Here is what the evidence shows.
At a Glance
| Property | Value |
|---|---|
| First Described | 2018 (Pearce et al., Ophthalmology) |
| FDA Labeling Update | 2020 |
| Risk Factor | Cumulative exposure (total grams of PPS ingested) |
| Typical Exposure for Risk | 3+ years of oral PPS at 300 mg/day |
| Prevalence Estimate | 16-24% of long-term oral PPS users show subclinical findings |
| Symptoms | Difficulty reading, paracentral scotomas, prolonged dark adaptation |
| Pathology | Retinal pigment epithelium (RPE) damage, pigment migration in macula |
| Reversibility | Not reversible; may progress after discontinuation |
| Screening Method | OCT, fundus autofluorescence, near-infrared reflectance |
The Discovery: A Toxicity Hidden for 22 Years
PPS (Elmiron) was approved by the FDA in 1996 for interstitial cystitis (IC), a chronic bladder condition. For over two decades, it was considered to have a benign side effect profile. Then in 2018, Nieraj Jain and William Pearce at Emory University published a landmark paper describing a novel macular disease in patients with long-term PPS exposure.

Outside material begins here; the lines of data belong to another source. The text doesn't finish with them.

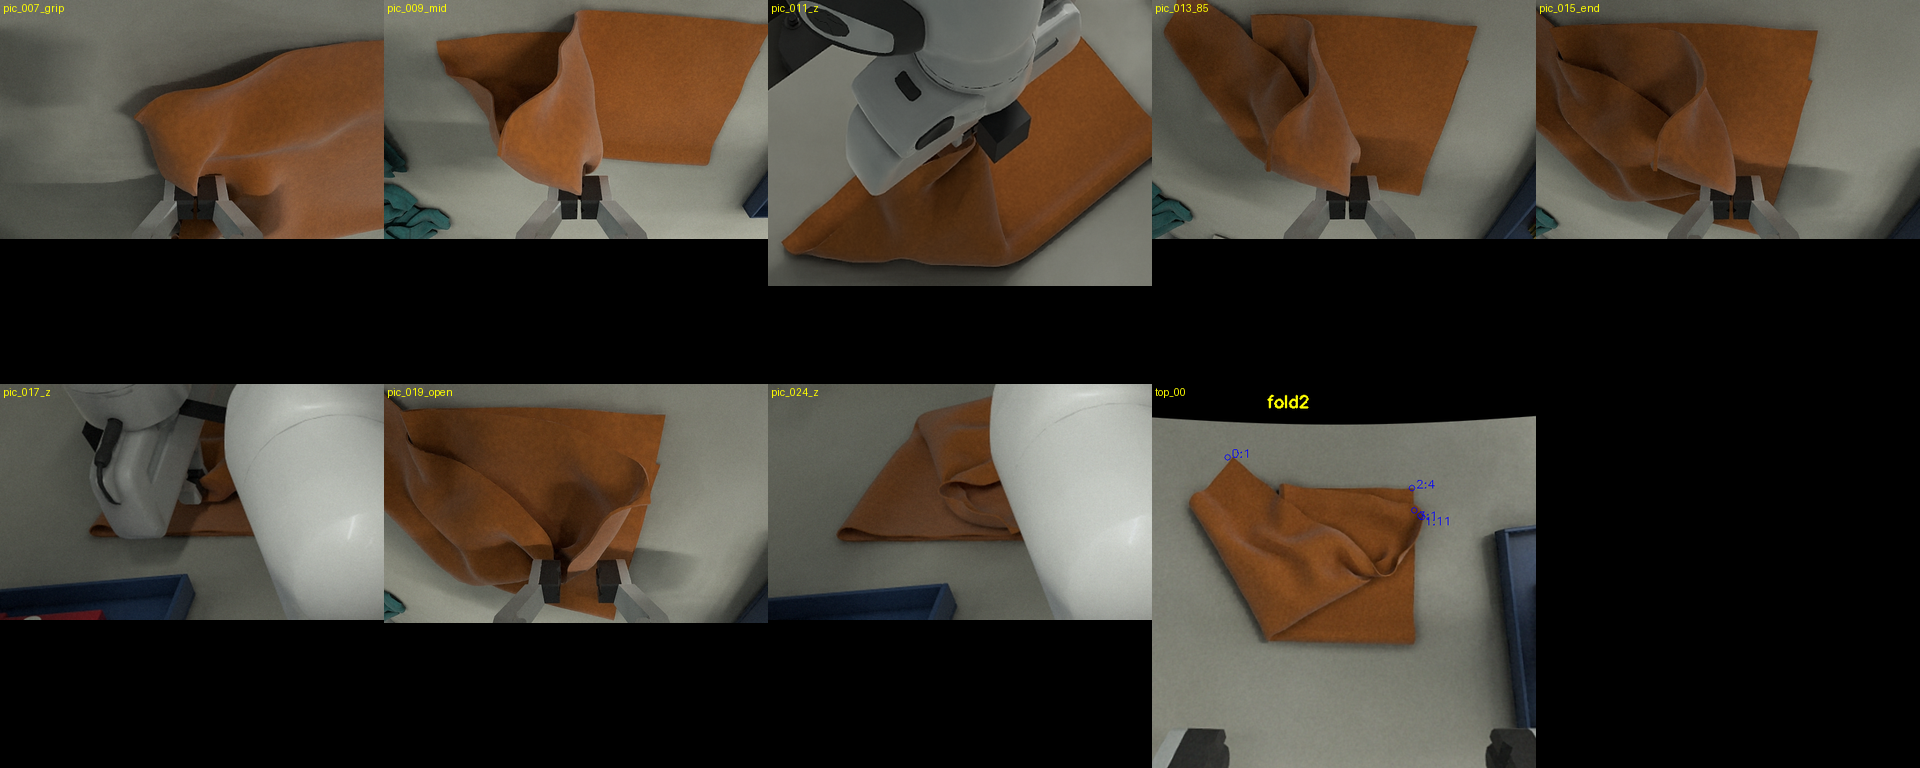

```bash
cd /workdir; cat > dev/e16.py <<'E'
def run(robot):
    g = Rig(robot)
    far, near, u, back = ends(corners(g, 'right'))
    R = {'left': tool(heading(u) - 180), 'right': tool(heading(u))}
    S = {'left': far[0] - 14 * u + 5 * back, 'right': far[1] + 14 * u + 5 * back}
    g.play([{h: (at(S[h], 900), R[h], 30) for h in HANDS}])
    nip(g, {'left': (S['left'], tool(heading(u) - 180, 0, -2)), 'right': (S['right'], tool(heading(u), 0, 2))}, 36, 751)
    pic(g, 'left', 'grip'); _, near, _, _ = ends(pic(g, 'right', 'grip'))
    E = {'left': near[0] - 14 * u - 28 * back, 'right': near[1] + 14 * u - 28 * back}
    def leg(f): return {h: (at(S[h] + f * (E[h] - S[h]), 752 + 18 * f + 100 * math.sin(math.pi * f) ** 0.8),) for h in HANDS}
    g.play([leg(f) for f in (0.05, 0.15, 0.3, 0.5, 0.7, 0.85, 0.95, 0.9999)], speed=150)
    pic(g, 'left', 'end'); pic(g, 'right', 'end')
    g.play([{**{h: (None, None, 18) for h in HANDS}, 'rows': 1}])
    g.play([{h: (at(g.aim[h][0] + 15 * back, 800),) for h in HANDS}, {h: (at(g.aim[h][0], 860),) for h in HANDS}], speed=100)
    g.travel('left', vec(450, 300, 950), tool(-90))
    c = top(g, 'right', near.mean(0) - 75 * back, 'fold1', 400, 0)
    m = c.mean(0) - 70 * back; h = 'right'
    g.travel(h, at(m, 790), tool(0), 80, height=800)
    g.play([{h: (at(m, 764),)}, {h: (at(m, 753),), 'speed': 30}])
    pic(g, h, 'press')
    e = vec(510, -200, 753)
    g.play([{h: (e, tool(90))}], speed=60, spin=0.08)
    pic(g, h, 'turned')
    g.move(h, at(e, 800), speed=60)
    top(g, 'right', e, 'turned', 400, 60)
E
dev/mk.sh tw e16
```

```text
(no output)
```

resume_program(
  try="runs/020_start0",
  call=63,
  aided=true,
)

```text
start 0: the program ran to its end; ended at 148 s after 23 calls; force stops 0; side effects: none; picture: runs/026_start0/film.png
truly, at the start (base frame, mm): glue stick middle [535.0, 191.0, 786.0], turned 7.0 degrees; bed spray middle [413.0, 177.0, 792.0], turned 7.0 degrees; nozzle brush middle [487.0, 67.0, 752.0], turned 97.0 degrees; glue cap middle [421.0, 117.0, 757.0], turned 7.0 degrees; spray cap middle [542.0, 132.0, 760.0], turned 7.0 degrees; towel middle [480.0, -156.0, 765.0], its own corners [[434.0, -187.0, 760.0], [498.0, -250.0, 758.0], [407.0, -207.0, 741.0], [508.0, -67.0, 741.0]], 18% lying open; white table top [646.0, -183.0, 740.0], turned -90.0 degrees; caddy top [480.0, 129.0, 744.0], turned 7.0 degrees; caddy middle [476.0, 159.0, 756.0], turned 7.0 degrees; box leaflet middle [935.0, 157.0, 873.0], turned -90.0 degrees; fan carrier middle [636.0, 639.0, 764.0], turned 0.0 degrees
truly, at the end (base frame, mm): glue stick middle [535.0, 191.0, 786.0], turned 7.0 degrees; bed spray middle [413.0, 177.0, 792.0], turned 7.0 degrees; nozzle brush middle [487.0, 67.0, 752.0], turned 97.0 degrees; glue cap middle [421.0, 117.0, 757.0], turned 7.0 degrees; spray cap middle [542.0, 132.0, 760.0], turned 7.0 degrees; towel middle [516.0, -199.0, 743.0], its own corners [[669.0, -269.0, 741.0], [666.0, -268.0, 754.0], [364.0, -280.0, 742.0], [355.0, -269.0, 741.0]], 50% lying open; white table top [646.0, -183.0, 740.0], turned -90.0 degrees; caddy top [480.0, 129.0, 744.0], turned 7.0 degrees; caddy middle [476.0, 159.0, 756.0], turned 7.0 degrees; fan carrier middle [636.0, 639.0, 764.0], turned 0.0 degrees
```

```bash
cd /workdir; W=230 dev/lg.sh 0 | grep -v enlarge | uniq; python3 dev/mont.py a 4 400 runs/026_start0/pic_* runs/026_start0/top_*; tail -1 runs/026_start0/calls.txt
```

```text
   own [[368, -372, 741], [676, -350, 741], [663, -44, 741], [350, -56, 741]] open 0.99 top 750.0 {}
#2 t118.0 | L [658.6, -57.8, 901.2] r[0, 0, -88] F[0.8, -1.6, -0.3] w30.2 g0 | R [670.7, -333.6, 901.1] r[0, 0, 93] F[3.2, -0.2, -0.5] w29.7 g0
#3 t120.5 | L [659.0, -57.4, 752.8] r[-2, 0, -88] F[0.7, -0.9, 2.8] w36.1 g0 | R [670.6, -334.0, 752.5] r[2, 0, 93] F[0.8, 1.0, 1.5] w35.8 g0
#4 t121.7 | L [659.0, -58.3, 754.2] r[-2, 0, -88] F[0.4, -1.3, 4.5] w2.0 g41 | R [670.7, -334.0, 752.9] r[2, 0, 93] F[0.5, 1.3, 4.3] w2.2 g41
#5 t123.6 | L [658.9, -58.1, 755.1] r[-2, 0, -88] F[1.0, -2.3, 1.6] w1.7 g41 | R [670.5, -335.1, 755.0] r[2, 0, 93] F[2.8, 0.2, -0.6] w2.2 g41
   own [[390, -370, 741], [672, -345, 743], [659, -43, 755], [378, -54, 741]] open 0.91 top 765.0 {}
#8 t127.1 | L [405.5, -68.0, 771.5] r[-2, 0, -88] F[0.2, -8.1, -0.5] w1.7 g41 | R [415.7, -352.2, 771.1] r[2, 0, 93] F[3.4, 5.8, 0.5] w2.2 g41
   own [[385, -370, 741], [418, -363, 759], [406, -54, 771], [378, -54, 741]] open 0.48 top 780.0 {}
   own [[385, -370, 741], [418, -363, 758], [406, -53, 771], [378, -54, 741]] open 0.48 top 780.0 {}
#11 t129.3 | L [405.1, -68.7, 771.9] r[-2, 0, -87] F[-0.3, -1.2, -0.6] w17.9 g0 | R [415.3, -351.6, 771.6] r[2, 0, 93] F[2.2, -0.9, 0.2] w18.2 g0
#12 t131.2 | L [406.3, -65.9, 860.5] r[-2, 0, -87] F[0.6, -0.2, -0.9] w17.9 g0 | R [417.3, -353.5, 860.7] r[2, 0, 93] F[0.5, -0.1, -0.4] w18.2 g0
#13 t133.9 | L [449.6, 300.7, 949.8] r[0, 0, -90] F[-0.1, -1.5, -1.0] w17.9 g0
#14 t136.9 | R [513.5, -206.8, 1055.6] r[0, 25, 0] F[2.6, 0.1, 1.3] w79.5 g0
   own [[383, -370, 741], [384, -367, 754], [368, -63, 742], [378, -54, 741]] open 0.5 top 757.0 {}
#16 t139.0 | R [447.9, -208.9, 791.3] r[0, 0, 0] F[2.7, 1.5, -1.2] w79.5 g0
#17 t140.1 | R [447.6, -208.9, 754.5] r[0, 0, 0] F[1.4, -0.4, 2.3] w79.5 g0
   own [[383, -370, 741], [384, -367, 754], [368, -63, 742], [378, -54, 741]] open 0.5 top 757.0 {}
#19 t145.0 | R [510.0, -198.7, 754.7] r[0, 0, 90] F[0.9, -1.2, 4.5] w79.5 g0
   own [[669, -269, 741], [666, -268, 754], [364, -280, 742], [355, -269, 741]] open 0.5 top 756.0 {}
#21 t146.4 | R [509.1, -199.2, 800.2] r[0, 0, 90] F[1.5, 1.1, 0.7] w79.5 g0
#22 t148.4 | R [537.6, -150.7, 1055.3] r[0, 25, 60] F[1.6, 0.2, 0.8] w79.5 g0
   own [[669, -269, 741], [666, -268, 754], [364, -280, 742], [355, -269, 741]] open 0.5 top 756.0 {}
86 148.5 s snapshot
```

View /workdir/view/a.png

Their observation was striking: a pattern of retinal pigmentary changes in the macula that did not match any known macular dystrophy. The pattern was unique — dense, pigmented deposits in the parafoveal region with RPE atrophy — and it was found exclusively in patients taking PPS.
The significance of this discovery cannot be overstated. PPS was prescribed to hundreds of thousands of patients for IC over two decades, and the retinal toxicity was either missed or misdiagnosed as age-related macular degeneration. The pattern was only identified when an ophthalmologist happened to notice the same unusual retinal appearance in multiple patients who shared one common medication.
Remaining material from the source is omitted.